I parapetti in muratura che delimitano i singoli Loft divengono, oltre che elementi di confine, anche quinta scenica per il vialetto di accesso da via Trieste. Quest’ultimo è stato studiato per essere l’unica parte comune del progetto e funge da filtro tra la strada principale e gli ingressi secondari ai singoli Loft. La distribuzione dei garage, dei cancelli carrabili e di quelli pedonali articola la vista dall’accesso principale e ne salvaguarda il carattere introverso e minimale del progetto. La semplicità viene perseguita anche nella scelta dei materiali che in parte vengono recuperati dagli stessi interventi di demolizione, come i mattoni faccia vista utilizzati in alcune pareti interne, le travi e le tavelle in laterizio che scandiscono la copertura dei Loft più ampi, ma anche nelle finiture esterne, caratterizzati da intonaci neutri e coperture con profili a filo e grondaie interne. La scelta di linearità e pulizia dei materiali viene sostenuta da una ricerca approfondita in campo energetico  in grado di fornire, a dispetto di un’immagine di estrema semplicità dell’involucro, il massimo comfort possibile».
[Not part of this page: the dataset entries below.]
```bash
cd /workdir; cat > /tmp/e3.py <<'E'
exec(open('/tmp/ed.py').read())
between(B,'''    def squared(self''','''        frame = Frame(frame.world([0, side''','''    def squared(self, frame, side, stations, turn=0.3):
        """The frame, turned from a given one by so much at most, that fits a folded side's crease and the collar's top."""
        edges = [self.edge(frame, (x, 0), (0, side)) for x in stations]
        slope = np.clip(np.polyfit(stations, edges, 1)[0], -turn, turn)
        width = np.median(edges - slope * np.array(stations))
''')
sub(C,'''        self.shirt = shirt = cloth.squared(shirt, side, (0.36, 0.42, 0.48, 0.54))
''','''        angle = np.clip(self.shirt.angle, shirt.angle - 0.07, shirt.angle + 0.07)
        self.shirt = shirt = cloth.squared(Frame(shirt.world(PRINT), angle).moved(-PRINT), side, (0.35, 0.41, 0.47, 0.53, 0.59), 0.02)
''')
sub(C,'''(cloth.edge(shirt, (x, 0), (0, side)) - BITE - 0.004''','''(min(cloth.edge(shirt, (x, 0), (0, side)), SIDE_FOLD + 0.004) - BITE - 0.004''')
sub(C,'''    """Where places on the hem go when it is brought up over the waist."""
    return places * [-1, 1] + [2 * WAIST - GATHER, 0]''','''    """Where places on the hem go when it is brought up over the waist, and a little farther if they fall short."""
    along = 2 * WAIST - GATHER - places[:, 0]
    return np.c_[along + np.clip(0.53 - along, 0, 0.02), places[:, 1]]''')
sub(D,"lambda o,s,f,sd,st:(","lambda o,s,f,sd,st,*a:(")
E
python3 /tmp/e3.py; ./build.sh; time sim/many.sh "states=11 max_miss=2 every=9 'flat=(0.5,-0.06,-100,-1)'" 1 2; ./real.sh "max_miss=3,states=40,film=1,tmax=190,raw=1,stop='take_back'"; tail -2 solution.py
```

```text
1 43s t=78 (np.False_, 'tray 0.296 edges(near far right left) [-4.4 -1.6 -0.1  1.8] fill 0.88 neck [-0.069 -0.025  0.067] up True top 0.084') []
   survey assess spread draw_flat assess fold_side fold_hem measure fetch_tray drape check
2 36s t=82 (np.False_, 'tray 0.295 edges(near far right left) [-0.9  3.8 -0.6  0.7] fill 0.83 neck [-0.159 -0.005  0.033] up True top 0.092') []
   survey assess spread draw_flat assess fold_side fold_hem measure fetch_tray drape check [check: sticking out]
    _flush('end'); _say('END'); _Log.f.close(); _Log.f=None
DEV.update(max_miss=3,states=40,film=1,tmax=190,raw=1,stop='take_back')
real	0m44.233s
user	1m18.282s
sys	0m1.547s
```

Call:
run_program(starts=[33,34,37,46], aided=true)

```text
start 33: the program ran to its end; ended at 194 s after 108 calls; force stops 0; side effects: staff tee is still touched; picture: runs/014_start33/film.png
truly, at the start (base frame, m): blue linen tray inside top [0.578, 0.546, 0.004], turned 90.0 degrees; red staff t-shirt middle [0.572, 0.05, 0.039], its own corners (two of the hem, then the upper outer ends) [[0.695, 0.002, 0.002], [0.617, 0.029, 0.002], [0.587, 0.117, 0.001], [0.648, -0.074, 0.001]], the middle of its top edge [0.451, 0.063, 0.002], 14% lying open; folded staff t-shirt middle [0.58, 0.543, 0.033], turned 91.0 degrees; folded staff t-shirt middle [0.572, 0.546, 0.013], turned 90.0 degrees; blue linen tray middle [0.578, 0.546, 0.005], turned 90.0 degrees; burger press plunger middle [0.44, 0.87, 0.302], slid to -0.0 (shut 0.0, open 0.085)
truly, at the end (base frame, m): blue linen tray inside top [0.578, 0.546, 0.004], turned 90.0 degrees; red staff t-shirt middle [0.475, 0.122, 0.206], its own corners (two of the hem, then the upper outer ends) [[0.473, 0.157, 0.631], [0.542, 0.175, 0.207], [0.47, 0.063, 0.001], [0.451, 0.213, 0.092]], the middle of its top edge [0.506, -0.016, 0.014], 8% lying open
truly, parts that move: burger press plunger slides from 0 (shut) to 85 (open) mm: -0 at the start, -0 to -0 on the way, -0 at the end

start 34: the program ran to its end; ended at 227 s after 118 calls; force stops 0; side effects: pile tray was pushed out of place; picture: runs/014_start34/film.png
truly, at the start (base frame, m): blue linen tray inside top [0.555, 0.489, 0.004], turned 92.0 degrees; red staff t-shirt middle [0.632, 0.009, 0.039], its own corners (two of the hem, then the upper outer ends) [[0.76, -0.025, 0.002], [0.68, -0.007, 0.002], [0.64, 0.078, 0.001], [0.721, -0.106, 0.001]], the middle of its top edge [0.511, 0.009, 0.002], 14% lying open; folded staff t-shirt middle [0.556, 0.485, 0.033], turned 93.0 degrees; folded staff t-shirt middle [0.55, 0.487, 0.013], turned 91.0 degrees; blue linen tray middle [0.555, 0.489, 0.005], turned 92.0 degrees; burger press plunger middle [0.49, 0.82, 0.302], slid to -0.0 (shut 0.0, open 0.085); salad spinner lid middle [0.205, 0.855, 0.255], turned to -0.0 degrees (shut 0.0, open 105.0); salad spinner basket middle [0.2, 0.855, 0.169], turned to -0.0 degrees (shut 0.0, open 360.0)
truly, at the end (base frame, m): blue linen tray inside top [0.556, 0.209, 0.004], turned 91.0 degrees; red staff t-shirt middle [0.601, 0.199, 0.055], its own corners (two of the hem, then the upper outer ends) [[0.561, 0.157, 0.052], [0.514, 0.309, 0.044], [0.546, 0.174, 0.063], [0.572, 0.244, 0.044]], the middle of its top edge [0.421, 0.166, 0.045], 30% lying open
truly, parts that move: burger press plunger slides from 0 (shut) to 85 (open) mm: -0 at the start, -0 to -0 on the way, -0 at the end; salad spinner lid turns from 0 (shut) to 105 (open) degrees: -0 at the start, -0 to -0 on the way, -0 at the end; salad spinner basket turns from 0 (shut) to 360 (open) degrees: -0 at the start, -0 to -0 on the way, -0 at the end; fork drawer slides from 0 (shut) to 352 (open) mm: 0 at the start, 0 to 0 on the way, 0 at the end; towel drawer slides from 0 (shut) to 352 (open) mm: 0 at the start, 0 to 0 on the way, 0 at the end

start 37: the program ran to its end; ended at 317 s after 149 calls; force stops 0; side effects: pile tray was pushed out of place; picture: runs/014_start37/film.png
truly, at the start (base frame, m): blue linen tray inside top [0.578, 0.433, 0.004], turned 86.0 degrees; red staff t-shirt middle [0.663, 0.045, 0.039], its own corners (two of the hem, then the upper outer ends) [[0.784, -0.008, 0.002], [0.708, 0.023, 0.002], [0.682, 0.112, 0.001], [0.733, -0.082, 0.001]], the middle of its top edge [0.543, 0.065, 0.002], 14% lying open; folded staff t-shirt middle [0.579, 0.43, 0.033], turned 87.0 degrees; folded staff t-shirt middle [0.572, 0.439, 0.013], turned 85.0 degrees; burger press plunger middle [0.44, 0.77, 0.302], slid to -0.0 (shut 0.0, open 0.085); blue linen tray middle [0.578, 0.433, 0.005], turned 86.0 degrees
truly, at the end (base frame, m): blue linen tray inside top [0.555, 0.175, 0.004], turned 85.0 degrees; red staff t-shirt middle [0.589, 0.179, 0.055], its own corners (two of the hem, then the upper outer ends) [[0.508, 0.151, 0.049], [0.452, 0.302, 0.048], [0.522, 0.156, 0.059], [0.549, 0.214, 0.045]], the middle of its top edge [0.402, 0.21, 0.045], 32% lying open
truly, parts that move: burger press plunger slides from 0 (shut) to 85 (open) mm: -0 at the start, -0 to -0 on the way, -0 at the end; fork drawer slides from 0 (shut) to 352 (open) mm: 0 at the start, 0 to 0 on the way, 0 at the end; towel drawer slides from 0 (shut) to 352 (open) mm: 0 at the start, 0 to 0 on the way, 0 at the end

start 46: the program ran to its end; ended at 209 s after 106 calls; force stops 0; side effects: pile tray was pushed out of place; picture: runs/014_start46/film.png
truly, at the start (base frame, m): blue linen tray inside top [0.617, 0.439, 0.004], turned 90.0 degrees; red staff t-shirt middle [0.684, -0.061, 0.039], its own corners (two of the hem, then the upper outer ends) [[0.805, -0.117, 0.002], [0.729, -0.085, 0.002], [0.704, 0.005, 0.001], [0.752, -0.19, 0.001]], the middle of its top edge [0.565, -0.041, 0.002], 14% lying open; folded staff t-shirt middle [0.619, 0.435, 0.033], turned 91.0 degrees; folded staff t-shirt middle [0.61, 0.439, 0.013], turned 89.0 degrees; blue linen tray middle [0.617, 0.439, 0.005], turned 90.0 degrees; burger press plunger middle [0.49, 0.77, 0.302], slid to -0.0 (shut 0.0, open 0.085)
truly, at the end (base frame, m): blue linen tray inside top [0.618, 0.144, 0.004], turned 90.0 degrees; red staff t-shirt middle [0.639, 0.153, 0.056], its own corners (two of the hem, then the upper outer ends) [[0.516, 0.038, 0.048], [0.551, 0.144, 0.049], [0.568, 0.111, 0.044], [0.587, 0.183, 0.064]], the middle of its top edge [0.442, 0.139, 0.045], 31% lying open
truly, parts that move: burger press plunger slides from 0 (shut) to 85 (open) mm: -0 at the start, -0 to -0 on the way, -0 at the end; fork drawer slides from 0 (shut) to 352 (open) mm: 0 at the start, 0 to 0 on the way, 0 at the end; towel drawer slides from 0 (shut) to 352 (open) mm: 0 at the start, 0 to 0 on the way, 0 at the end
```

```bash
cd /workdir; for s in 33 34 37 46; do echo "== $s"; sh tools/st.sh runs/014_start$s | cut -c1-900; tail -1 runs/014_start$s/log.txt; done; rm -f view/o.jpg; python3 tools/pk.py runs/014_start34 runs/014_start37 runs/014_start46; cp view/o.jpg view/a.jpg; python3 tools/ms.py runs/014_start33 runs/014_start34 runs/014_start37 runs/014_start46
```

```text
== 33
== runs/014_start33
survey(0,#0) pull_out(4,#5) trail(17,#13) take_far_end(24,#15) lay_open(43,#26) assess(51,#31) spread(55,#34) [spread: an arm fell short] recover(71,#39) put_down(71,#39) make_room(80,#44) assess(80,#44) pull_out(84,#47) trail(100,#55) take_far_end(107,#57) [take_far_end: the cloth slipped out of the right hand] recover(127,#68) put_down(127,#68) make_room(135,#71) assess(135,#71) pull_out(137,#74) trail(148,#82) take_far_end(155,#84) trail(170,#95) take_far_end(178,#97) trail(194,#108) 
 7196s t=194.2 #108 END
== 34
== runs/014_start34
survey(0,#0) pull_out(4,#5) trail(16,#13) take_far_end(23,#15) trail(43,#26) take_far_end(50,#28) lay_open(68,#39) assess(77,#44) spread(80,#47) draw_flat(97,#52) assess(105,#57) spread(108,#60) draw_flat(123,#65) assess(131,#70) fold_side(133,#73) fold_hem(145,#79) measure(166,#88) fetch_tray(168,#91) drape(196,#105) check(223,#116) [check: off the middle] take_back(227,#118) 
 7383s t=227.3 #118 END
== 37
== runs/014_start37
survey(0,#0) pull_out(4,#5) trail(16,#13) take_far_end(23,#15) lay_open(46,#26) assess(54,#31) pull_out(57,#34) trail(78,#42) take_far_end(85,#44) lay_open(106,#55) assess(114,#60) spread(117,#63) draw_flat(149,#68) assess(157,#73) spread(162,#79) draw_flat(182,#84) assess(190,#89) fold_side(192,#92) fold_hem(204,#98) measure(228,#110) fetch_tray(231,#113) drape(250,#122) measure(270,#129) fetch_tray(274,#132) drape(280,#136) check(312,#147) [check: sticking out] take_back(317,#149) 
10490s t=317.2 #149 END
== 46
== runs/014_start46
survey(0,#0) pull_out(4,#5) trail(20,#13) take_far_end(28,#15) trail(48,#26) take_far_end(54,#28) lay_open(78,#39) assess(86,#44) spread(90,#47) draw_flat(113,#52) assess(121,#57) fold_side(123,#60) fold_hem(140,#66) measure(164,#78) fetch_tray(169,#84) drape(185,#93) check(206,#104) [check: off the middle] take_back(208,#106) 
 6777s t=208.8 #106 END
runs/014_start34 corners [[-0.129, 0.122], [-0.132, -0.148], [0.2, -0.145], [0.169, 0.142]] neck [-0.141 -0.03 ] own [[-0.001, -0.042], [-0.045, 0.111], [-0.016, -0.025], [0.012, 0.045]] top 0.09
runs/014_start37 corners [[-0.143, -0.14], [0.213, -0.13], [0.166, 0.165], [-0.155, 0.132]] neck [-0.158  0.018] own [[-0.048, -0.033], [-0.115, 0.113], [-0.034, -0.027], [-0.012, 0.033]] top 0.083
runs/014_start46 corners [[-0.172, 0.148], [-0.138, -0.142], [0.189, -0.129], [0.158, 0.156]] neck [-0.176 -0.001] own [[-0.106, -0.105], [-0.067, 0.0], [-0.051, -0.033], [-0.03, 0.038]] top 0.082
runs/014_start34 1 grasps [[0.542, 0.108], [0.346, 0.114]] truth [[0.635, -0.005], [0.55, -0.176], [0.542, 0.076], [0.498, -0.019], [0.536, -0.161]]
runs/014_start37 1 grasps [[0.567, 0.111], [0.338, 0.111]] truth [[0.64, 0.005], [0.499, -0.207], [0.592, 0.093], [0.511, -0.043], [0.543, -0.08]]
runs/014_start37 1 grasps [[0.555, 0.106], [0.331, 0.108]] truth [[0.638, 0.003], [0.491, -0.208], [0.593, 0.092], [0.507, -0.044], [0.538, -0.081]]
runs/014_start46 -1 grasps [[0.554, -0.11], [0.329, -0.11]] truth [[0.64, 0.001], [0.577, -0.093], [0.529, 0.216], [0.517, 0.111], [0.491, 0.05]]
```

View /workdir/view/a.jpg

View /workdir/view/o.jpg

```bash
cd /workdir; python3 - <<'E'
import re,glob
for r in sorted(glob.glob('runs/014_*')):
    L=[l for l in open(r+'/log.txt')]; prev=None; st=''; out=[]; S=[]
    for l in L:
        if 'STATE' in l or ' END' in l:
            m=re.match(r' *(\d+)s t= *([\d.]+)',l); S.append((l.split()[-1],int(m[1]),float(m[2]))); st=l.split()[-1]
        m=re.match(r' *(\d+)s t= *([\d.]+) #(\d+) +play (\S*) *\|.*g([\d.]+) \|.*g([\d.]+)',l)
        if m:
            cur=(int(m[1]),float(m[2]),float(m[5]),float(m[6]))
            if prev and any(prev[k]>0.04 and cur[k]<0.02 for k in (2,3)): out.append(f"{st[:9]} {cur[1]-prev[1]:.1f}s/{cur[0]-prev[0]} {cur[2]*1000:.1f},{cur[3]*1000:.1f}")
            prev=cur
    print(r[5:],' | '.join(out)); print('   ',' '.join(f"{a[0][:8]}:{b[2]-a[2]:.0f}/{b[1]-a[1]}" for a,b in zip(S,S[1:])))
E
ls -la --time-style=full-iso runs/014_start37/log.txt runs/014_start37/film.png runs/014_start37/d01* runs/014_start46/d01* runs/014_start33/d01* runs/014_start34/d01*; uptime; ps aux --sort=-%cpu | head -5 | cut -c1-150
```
«Crediamo che per le modalità di attuazione dello stesso progetto, reso possibile grazie al lavoro corale dei diversi attori interessati, la tipologia a loft e la localizzazione – concludono i professionisti dello studio di architettura ravennate – questo intervento possa fungere da precursore per diversi interventi in ambito industriale e portuale in grado di riscoprire un ulteriore valore del nostro patrimonio in disuso».